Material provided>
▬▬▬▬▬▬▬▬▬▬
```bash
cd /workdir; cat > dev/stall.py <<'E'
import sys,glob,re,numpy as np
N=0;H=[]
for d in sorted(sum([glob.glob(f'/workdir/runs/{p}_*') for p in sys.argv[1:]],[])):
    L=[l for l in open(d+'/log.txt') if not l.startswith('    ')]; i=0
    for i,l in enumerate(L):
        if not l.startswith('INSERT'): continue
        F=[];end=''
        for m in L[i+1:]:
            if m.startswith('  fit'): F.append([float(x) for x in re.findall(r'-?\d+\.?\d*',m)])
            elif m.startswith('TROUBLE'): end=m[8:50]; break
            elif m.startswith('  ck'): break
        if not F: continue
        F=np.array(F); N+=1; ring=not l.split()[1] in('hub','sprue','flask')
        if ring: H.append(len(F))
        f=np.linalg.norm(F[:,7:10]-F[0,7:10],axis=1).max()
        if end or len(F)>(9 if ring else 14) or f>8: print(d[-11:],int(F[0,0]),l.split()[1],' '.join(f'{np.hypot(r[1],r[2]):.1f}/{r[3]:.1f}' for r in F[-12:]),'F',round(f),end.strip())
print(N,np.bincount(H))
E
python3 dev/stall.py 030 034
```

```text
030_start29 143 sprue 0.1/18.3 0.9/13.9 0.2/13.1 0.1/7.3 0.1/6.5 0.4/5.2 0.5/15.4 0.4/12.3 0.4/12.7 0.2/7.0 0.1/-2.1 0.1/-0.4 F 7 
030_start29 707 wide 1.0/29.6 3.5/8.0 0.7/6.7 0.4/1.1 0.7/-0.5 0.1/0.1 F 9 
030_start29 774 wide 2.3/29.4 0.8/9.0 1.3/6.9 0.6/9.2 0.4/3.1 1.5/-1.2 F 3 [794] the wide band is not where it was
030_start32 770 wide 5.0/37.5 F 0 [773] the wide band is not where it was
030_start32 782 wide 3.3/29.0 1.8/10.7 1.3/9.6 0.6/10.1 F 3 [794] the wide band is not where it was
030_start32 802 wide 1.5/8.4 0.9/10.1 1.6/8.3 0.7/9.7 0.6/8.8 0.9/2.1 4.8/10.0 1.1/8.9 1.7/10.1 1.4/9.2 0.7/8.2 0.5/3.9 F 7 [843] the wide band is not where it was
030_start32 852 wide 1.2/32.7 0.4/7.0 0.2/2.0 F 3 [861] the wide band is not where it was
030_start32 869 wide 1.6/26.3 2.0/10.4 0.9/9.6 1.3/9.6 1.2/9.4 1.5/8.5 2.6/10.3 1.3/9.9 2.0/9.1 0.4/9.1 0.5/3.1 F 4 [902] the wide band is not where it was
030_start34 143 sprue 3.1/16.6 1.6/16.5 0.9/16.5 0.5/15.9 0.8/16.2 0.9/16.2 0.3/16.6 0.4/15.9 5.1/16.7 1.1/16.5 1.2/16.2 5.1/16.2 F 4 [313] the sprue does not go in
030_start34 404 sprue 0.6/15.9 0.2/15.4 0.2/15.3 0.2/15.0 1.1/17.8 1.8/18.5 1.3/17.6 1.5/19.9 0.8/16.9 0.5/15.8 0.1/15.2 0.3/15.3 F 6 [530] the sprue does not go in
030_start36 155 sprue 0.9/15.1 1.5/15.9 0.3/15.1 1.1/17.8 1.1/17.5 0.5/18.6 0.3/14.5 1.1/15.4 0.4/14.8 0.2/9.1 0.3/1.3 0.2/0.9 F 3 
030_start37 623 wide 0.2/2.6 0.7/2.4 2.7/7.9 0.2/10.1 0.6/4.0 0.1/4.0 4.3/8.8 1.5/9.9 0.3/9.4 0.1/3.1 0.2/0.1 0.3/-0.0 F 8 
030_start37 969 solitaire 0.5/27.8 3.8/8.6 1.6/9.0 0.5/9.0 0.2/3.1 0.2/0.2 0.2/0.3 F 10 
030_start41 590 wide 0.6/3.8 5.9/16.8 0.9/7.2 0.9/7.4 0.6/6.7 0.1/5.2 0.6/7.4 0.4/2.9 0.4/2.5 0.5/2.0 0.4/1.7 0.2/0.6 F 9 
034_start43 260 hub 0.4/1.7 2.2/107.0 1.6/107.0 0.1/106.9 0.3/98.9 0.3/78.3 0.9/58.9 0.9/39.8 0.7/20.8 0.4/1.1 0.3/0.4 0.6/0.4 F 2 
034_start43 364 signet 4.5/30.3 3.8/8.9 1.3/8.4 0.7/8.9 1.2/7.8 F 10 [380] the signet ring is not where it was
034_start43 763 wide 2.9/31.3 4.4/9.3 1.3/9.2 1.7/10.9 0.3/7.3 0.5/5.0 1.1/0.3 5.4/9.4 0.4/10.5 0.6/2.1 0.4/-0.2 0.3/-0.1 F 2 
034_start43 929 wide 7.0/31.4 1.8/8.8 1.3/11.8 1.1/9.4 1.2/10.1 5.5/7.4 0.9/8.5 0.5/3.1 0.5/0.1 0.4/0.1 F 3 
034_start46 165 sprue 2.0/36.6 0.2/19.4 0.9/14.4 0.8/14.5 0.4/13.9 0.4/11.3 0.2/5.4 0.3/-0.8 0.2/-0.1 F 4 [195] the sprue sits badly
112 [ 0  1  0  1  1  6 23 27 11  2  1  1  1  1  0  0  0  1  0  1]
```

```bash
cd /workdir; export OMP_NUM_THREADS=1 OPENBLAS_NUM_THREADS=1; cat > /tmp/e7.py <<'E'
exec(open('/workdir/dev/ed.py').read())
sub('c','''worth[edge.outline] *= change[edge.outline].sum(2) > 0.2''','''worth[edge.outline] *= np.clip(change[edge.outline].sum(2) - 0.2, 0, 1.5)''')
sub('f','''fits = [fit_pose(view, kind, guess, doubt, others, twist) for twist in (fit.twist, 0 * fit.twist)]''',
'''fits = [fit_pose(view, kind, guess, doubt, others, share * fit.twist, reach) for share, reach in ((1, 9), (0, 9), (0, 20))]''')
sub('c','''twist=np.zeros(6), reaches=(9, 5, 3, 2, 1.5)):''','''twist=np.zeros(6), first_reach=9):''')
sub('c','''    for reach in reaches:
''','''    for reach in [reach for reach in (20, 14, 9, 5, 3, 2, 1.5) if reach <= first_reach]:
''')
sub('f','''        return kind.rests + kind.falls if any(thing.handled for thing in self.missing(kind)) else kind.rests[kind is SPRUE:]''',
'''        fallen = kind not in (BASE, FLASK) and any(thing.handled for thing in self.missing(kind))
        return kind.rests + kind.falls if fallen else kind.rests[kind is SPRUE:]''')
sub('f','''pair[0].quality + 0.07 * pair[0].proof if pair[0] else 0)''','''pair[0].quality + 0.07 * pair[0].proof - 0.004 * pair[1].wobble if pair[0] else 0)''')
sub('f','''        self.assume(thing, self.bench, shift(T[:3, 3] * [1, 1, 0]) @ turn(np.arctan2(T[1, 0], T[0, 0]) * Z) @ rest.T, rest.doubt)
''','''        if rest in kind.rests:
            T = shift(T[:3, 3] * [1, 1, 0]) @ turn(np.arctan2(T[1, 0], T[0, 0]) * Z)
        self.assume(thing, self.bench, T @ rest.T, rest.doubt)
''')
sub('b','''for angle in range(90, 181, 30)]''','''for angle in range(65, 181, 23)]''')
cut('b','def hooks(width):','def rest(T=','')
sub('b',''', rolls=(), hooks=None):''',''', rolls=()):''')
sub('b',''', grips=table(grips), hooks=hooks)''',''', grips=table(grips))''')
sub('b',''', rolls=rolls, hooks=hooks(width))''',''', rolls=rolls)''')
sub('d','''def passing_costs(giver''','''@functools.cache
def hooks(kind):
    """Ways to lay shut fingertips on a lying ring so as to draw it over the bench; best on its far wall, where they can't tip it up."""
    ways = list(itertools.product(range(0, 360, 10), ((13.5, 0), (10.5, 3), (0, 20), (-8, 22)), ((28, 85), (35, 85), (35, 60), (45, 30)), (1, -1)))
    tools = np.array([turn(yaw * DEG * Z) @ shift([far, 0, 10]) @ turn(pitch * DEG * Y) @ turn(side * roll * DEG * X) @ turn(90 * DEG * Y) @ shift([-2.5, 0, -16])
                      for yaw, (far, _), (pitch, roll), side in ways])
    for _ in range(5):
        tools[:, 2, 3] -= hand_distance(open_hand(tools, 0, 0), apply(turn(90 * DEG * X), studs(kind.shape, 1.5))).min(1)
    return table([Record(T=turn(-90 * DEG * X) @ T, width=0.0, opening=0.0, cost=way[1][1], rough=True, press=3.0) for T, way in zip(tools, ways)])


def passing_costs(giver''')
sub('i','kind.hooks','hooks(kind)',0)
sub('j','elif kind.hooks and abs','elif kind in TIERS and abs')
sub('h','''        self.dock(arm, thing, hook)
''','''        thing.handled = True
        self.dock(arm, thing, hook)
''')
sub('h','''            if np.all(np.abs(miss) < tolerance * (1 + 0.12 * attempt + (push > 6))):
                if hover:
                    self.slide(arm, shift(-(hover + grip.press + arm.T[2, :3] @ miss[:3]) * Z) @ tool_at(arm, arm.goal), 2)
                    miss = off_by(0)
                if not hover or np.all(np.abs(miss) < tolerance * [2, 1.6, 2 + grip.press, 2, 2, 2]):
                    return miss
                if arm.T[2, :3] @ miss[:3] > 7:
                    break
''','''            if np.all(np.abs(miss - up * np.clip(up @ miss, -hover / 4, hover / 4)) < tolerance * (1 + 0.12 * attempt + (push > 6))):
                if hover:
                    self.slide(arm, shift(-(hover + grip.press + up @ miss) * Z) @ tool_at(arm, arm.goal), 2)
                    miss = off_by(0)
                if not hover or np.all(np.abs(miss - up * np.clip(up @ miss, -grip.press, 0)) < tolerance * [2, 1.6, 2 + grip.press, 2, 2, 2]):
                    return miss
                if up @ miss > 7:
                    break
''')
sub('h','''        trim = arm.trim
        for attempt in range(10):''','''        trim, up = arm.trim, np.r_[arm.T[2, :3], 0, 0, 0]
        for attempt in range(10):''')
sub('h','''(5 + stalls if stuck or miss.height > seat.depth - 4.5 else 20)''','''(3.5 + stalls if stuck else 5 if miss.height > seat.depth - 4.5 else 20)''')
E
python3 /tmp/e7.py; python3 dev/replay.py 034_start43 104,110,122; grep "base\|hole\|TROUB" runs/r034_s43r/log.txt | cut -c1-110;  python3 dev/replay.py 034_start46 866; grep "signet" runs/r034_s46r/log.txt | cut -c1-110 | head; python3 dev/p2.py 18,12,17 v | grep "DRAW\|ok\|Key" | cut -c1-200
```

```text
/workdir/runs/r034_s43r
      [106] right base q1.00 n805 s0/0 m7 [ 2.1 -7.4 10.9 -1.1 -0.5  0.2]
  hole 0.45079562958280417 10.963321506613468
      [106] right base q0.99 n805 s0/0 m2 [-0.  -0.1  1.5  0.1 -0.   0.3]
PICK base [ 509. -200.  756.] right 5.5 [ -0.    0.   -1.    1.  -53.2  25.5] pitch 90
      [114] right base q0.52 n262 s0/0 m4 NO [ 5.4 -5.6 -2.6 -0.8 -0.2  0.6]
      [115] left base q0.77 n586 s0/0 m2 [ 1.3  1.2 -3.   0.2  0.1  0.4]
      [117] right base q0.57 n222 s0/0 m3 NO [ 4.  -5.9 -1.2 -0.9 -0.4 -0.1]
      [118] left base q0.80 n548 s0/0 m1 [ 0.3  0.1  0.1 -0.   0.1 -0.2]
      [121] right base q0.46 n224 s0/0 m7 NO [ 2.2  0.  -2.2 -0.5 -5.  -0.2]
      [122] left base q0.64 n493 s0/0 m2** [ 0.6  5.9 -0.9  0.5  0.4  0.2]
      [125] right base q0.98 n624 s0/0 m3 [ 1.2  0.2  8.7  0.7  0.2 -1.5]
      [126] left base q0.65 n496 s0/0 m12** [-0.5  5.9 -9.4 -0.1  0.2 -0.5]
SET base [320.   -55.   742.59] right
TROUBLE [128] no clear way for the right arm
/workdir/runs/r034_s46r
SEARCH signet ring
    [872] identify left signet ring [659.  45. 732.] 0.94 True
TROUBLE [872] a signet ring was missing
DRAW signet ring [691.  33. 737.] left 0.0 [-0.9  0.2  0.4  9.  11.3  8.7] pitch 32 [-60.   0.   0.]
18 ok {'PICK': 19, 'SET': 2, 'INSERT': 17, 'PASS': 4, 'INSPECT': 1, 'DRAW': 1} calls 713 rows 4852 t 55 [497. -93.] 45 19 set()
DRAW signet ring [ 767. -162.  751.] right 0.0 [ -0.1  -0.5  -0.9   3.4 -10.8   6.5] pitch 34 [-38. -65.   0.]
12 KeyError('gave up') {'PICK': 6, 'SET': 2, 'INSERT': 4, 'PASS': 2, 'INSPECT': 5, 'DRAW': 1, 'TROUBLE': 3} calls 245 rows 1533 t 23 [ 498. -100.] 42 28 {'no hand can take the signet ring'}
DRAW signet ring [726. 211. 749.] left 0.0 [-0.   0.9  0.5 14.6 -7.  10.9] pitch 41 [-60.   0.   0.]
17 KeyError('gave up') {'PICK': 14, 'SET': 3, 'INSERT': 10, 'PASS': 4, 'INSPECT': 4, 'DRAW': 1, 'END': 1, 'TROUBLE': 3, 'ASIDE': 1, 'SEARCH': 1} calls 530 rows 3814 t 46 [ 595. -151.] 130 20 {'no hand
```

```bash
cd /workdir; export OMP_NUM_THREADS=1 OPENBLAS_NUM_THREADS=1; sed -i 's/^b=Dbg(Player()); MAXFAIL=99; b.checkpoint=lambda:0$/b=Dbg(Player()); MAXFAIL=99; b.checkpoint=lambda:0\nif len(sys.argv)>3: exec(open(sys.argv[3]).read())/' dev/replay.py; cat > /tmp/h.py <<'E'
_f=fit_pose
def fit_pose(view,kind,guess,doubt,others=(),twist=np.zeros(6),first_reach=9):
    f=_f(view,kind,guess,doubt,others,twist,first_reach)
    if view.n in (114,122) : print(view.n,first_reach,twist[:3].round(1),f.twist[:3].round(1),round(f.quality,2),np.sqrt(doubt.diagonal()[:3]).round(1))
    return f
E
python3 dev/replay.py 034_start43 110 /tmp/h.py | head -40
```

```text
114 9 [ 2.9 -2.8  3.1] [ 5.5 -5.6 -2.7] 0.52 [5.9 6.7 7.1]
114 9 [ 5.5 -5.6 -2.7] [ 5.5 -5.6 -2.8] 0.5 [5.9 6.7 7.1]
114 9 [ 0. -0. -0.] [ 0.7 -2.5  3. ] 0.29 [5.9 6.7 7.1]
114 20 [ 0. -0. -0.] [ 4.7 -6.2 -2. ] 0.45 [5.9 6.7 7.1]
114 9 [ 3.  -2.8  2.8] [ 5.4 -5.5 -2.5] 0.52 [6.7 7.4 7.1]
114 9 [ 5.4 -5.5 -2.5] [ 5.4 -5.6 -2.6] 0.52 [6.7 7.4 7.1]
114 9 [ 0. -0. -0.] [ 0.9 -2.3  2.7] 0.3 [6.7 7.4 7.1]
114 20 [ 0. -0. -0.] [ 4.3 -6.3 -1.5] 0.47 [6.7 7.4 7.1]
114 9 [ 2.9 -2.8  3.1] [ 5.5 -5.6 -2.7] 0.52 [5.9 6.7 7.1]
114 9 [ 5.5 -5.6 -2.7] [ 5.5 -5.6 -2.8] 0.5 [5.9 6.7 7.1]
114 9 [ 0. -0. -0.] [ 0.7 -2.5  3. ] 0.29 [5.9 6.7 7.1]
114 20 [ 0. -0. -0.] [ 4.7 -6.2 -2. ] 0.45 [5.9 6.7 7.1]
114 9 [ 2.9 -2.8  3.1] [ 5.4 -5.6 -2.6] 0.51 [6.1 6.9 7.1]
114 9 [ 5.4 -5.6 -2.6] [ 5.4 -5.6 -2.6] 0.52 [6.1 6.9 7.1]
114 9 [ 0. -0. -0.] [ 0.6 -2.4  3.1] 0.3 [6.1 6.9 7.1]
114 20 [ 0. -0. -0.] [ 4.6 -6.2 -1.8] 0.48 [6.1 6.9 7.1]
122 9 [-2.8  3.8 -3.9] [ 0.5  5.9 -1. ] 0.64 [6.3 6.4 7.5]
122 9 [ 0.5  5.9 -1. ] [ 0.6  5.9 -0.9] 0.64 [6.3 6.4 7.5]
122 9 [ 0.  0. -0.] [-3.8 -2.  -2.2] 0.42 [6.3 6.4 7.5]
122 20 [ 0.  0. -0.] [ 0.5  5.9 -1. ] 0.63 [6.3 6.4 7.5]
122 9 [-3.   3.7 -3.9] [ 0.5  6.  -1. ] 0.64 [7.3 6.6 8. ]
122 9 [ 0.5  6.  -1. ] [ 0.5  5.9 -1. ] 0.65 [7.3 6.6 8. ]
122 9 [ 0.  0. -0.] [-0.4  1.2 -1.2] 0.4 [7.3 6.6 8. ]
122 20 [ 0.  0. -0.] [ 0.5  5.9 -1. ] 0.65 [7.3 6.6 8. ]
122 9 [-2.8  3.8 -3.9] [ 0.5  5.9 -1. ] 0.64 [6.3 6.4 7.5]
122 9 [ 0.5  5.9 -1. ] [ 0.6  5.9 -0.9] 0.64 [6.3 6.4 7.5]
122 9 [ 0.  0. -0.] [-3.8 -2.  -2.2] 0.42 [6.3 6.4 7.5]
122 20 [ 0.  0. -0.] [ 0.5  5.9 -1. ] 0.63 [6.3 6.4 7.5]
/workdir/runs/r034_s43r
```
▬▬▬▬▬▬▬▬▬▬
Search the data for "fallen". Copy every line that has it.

'''        fallen = kind not in (BASE, FLASK) and any(thing.handled for thing in self.missing(kind))
        return kind.rests + kind.falls if fallen else kind.rests[kind is SPRUE:]''')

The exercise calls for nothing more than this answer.